Los derechos laborales bajo ataque: el avance global de la represión antisindical

El nuevo Índice Global de Derechos de la CSI refleja un empeoramiento generalizado

Por Giorgio Trucchi | Pagine Esteri 

Prohibición de huelgas, sindicalistas detenidos, protestas reprimidas y reformas neoliberales que desmantelan las protecciones laborales y la negociación colectiva. Desde las Américas hasta Europa, el mundo laboral vuelve a estar en el punto de mira de gobiernos autoritarios y ultraconservadores.

La Confederación Sindical Internacional (CSI - ITUC) denuncia en su Índice Global de Derechos 2026 un aumento de cinco puntos porcentuales en las violaciones de la libertad de expresión y de reunión, de seis puntos en los casos de agresiones violentas y de tres puntos en los ataques a las libertades civiles —en particular, detenciones y arrestos— contra trabajadores, trabajadoras y sindicalistas.

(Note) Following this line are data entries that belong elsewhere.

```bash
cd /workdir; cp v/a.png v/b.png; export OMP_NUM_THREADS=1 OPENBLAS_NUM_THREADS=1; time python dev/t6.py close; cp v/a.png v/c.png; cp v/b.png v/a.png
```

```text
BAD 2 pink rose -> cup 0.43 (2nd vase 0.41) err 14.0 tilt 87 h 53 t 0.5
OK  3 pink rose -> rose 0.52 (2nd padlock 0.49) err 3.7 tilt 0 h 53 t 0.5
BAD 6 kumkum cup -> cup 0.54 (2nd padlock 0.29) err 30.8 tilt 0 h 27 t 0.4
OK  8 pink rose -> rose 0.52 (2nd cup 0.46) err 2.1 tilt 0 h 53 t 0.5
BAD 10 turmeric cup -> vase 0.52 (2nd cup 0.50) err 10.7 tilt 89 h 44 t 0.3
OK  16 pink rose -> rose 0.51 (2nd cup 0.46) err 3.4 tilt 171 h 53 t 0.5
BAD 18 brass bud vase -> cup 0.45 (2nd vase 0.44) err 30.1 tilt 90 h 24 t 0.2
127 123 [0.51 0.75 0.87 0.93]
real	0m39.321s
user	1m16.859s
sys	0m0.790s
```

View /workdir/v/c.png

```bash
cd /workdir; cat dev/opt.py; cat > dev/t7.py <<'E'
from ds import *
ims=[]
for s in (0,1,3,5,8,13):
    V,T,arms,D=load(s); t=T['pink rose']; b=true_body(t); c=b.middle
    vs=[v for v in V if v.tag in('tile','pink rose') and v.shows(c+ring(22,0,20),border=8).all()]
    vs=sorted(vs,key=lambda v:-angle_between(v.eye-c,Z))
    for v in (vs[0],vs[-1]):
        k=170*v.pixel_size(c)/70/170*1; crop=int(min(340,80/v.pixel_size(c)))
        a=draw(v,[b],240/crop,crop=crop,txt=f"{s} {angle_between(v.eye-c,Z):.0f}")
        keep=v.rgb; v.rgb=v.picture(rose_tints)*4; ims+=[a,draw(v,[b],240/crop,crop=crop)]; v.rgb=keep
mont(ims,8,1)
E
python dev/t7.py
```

Publicado por primera vez en 2014, el informe anual de la CSI analiza la situación de los derechos sindicales y laborales en 151 países. En el análisis del año pasado se pusieron de manifiesto tres tendencias: la persecución de los dirigentes sindicales, el uso de sistemas de vigilancia para controlar al personal y rastrear las actividades sindicales, y la falta de consulta a los representantes de los trabajadores en los procesos de reforma de la legislación laboral.

Europa y América han registrado su peor puntuación media por país desde la primera publicación del Índice Global de Derechos. En el caso de América, ha pasado de 3,68 a 3,72 con respecto al año pasado, donde la categoría 5+ indica que los derechos no están garantizados debido a la «destrucción del Estado de derecho», 5 significa que los derechos no están garantizados, 4 que hay violaciones sistemáticas de los derechos, 3 que dichas violaciones son habituales, 2 que las violaciones son repetidas y 1 que son esporádicas.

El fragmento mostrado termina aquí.